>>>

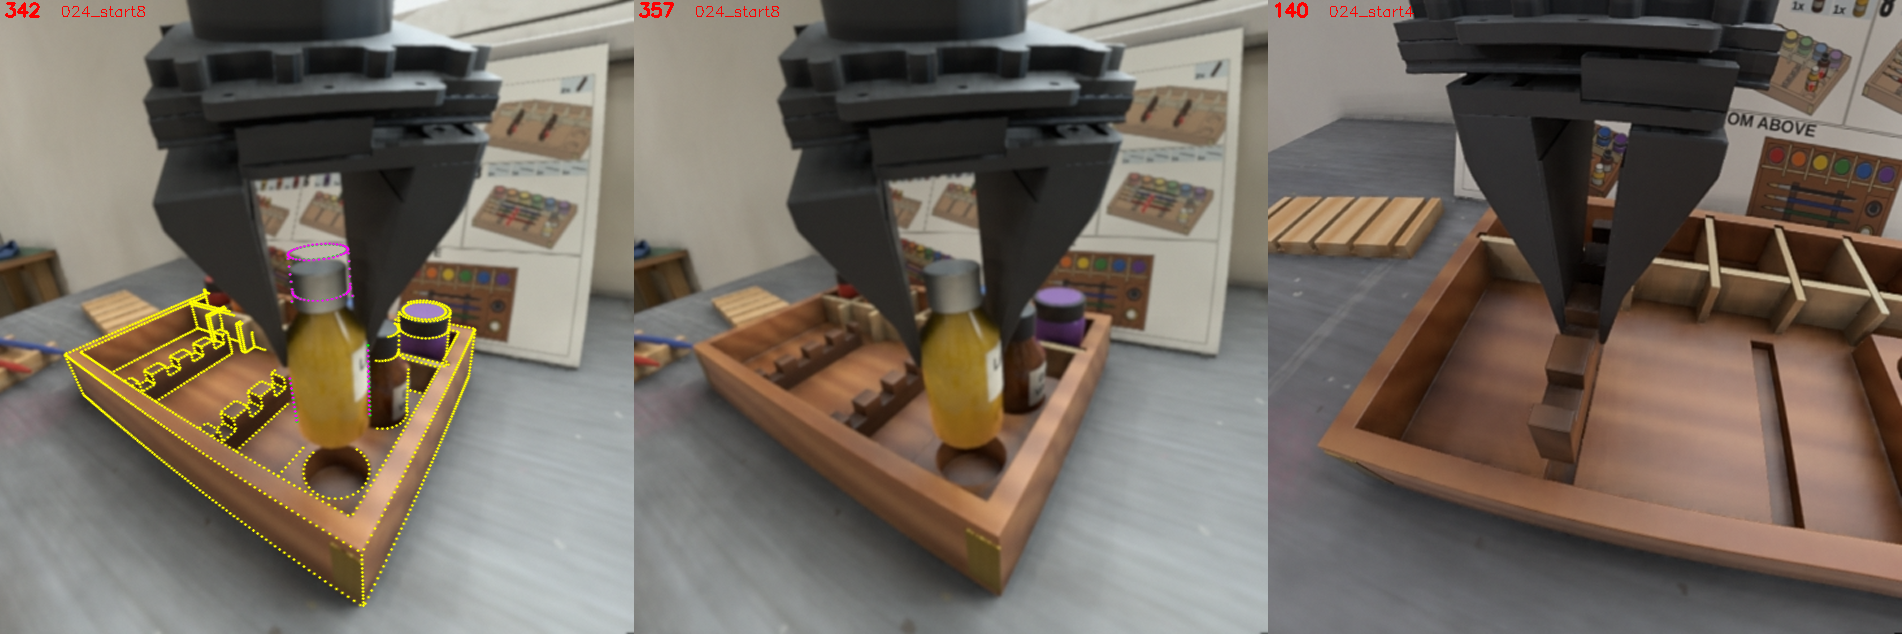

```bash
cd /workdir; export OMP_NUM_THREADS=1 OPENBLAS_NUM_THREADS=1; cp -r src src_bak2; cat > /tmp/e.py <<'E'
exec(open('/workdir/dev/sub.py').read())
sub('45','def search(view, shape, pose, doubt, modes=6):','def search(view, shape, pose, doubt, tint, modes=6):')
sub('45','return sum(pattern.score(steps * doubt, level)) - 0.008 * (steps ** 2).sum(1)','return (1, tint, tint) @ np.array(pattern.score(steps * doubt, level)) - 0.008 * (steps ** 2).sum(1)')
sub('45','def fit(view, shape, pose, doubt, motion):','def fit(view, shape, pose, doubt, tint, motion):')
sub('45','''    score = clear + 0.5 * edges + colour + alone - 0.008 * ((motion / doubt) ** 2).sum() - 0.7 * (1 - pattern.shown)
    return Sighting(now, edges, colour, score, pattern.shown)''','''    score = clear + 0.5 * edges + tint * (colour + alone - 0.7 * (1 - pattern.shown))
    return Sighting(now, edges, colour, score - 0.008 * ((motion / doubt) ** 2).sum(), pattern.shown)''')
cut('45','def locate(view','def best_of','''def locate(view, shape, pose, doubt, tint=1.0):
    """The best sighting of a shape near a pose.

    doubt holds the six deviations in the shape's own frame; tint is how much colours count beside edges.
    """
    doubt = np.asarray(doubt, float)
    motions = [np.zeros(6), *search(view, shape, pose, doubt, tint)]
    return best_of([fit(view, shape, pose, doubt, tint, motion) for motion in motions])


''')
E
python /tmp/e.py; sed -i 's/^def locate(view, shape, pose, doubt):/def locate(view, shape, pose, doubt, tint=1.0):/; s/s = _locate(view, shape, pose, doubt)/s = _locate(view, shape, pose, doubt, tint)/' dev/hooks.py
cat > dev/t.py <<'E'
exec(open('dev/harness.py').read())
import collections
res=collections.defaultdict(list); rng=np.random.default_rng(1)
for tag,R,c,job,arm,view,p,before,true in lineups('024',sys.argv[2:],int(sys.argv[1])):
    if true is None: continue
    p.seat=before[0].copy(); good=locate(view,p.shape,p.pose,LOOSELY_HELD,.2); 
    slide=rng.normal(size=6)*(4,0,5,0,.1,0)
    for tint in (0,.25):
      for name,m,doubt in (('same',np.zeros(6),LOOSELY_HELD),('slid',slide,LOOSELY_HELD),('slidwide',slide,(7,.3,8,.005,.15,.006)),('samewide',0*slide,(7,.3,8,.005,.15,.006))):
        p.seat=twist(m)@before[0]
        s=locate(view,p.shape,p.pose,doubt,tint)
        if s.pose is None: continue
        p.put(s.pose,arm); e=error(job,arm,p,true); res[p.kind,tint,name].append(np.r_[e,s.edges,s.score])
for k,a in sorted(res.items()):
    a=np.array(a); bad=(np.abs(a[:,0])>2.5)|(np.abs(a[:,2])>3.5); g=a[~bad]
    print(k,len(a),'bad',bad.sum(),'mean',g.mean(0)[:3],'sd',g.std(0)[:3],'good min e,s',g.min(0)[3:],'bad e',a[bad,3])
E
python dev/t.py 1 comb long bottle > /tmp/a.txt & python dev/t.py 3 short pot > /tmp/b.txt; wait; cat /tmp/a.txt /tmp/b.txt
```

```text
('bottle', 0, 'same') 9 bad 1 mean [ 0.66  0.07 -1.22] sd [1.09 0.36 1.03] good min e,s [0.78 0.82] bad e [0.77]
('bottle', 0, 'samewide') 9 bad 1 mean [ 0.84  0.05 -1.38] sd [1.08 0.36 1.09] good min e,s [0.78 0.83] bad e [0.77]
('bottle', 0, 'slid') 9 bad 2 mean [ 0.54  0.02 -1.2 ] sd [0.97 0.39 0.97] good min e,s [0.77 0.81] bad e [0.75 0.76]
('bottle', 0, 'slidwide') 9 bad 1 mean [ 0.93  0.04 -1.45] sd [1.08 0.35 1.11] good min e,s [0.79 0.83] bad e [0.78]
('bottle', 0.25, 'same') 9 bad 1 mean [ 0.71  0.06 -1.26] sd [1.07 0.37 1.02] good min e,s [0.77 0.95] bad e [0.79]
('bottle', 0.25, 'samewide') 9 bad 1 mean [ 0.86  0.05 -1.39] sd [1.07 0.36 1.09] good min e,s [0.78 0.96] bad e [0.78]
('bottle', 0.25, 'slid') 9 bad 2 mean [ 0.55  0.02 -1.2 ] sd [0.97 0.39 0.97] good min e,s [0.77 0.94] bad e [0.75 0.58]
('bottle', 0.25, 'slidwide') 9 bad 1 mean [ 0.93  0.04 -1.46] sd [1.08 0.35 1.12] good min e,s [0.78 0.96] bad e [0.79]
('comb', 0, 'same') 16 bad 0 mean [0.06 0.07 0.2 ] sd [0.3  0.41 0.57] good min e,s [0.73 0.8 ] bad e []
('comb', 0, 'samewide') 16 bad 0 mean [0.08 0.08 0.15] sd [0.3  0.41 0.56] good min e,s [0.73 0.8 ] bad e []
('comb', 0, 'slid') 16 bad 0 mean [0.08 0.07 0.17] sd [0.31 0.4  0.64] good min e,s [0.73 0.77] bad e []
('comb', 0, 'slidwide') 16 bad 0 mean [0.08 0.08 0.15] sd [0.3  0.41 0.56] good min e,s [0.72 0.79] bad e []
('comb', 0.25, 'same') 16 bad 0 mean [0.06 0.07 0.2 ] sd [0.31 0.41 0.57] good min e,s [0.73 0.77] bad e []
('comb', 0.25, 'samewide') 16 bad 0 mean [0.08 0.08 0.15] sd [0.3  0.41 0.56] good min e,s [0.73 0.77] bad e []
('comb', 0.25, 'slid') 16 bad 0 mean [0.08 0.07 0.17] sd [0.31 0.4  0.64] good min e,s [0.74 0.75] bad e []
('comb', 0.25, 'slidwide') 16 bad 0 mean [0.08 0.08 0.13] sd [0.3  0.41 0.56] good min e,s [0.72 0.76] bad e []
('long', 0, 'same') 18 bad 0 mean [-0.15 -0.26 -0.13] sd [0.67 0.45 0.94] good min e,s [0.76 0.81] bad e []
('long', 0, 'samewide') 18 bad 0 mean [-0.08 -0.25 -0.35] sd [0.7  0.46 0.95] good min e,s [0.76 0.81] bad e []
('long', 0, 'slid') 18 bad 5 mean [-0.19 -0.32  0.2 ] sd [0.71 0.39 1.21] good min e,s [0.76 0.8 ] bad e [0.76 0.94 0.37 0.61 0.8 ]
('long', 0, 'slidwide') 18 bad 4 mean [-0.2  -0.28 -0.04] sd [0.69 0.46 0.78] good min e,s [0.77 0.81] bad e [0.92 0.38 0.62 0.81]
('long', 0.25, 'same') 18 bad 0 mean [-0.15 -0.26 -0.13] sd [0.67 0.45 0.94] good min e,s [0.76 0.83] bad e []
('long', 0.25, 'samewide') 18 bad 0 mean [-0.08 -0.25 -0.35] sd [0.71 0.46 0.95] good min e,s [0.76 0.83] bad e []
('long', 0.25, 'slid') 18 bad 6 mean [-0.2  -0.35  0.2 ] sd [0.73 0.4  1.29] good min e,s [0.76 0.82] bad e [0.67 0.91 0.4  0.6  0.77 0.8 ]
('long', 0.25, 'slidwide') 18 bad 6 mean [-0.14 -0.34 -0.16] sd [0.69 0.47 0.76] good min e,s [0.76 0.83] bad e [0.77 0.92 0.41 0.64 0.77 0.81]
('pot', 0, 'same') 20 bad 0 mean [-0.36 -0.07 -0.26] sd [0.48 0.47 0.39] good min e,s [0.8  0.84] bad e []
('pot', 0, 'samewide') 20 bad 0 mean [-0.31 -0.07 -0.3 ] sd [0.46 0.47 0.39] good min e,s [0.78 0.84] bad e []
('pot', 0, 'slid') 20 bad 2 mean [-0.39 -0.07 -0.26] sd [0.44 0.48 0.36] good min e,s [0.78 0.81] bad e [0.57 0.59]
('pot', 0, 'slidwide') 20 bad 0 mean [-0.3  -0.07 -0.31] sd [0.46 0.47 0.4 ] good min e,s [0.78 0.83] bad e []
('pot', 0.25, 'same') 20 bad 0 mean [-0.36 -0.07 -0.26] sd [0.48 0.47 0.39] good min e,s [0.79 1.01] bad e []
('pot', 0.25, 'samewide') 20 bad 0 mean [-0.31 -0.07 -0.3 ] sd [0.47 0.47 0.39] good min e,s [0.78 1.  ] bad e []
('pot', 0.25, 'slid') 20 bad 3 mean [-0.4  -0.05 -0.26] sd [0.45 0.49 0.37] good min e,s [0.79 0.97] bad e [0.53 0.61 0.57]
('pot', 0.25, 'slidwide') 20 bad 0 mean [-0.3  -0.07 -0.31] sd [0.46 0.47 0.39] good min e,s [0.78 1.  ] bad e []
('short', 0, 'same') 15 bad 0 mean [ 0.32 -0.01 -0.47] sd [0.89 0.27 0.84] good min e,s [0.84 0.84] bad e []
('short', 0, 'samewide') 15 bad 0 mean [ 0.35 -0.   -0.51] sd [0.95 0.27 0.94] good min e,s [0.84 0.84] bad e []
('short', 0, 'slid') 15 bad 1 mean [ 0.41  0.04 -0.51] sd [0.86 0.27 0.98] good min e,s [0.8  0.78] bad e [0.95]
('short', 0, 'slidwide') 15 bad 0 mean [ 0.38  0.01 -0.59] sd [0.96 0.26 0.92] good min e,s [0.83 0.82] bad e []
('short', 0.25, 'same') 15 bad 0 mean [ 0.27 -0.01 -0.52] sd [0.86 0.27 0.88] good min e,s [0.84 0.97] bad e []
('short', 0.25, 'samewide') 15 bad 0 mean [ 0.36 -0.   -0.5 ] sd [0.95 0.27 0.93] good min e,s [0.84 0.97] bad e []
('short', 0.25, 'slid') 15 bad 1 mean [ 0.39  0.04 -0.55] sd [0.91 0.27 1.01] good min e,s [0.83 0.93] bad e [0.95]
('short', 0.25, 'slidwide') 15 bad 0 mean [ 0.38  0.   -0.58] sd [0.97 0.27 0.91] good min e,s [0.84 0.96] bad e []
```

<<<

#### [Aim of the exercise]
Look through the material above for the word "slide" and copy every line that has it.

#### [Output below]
    slide=rng.normal(size=6)*(4,0,5,0,.1,0)
      for name,m,doubt in (('same',np.zeros(6),LOOSELY_HELD),('slid',slide,LOOSELY_HELD),('slidwide',slide,(7,.3,8,.005,.15,.006)),('samewide',0*slide,(7,.3,8,.005,.15,.006))):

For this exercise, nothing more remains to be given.